En el ambiente donde me desarrollé, el tomar, fumar y enamorar a una muchacha eran manifestaciones de que estaba en el camino correcto para convertirme en un verdadero hombrecito.
El día de esa primera borrachera con seis cervezas, no llegué al hogar donde vivía por miedo a sufrir las consecuencias por parte de mi padre. Llegué al siguiente día y, para mi sorpresa, mi padre no me dijo nada, ni tampoco lo hizo mi madre. Sentí alivio y a la vez me sentí libre de volver a tomar si lo deseaba. Racionalizaba que si ganaba mi dinero era correcto que lo gastara como quisiera, y si deseaba emborracharme nadie tenía por qué prohibirme nada. Después de esa primera borrachera, sólo tomaba a escondidas, de forma ocasional, sin llegar a la embriaguez.
Se acabó ese trabajo y me fui a acompañar a mi padre, que también era ayudante de la construcción, y trabajamos en tres construcciones más. Por supuesto que allí la bebida abundaba, pero yo no tomaba por miedo a mi padre allí presente.
Después, como a los dieciséis años, mi abuela y un tío me ayudaron a conseguir un trabajo en una fábrica de bicicletas. ¡Imagínense mi inseguridad, que no podía yo solo conseguir un trabajo! Allí ganaba un poco más de dinero y también empecé a beber las cervezas con los compañeros de trabajo. En esas borracheras hubo más irregularidades en mi conducta a las que no puse atención.
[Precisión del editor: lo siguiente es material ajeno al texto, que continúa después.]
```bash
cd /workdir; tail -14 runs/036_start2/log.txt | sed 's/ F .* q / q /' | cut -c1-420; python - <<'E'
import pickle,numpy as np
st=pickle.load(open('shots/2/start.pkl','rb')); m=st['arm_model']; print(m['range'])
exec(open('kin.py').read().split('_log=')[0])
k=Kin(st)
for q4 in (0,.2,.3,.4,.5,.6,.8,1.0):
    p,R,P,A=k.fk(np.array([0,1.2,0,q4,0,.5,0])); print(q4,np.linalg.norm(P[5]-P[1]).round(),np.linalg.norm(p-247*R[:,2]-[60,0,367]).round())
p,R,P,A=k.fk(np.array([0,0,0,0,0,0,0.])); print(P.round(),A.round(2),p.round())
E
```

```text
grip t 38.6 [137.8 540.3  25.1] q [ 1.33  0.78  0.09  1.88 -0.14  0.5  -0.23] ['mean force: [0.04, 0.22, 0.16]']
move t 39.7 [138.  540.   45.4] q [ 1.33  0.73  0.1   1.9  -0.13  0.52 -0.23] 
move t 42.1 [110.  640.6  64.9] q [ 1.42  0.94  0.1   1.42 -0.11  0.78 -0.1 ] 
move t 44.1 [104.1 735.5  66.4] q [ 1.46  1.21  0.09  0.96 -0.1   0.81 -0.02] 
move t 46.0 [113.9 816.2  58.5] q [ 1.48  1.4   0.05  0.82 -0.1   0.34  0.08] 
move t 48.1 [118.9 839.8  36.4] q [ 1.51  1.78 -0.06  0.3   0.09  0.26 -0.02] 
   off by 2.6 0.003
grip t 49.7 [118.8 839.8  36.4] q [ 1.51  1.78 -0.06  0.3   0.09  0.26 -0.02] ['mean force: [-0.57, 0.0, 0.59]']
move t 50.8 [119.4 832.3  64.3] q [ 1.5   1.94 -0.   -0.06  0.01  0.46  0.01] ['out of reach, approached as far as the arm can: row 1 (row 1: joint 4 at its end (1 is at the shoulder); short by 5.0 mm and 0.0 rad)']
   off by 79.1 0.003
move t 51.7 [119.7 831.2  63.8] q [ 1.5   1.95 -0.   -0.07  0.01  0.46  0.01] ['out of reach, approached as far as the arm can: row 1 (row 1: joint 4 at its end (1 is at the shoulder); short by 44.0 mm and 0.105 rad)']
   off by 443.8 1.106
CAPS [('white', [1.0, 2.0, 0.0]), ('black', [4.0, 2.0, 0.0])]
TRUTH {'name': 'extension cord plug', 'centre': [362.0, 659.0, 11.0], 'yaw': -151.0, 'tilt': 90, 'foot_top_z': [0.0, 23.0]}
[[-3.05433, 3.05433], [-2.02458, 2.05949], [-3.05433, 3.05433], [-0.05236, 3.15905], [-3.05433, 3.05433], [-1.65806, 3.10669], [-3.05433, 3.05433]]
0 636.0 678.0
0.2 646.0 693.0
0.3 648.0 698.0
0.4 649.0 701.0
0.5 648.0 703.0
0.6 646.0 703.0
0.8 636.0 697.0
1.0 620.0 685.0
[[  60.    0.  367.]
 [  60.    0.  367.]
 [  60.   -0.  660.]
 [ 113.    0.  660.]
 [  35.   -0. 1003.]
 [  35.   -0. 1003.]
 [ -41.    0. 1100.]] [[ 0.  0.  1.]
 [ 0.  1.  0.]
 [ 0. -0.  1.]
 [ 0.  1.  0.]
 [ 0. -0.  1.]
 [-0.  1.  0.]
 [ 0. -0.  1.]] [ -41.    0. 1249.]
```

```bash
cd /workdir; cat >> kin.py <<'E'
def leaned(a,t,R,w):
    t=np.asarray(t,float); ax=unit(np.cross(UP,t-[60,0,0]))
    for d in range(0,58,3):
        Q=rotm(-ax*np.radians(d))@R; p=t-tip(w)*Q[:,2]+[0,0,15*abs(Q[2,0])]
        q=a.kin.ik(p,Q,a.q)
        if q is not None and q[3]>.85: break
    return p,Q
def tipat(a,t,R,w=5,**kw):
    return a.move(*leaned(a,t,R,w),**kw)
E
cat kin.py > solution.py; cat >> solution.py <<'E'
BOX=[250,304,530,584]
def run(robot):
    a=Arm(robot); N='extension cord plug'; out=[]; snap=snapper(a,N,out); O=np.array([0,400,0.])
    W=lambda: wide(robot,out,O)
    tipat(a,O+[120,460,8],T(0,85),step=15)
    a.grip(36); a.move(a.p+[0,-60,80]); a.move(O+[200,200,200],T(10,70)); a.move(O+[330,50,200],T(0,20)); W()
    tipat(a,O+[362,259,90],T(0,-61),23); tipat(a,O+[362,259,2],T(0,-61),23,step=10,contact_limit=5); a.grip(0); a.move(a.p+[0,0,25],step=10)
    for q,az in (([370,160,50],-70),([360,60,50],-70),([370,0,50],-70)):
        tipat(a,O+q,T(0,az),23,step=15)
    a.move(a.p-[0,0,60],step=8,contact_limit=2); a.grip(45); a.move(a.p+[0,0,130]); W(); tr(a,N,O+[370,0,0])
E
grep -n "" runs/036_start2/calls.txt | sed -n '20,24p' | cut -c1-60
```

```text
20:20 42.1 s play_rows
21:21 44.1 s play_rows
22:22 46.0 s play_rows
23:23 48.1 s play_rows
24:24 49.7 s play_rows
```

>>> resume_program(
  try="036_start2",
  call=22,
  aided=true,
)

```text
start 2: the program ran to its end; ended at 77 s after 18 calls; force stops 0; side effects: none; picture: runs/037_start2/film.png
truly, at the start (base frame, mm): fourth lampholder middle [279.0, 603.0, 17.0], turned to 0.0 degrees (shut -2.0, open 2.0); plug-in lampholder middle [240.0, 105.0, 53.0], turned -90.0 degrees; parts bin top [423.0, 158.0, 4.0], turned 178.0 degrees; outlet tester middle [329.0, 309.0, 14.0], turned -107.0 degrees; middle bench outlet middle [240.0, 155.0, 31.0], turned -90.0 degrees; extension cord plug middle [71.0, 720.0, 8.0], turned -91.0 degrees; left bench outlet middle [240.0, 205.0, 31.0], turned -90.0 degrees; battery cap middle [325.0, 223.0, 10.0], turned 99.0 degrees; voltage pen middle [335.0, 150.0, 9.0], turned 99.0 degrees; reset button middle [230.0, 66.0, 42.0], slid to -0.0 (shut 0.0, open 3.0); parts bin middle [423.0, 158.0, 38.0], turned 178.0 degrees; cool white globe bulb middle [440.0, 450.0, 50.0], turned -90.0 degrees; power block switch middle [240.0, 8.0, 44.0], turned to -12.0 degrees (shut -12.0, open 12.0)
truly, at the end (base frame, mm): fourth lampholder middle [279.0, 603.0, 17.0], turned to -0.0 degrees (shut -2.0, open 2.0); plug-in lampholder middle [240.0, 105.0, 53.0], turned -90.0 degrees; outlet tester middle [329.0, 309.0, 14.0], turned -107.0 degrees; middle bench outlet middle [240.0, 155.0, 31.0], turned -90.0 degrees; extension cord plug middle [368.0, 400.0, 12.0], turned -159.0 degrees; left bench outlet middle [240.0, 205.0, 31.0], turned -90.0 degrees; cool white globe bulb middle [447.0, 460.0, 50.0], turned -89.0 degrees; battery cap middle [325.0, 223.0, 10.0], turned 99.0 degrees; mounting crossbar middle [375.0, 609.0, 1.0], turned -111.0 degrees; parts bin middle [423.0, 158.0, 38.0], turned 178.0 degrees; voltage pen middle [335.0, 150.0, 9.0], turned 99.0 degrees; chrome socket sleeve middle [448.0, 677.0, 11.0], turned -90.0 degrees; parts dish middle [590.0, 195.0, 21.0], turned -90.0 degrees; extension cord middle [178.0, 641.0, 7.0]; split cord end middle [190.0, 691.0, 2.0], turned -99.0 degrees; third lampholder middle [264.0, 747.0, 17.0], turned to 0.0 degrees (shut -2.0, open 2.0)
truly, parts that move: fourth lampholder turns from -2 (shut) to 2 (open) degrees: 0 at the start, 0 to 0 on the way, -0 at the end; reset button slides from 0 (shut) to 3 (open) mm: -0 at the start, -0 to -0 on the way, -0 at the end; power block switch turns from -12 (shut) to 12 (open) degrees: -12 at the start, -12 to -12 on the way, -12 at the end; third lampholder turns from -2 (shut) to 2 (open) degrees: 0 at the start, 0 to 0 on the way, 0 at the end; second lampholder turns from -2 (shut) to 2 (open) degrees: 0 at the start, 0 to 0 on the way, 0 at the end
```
Abusaba de mi forma de hablar y utilizaba el lenguaje obsceno contra los demás compañeros de borrachera. Un compañero de trabajo casi me dispara con una pistola después de hablar mal de su madre. En otra ocasión agarré una borrachera con un compañero de trabajo y amanecí en la cárcel por escandalizar en un hotel. Yo no recuerdo nada debido a las «lagunas mentales» que ya se hacían presentes en casi cada borrachera.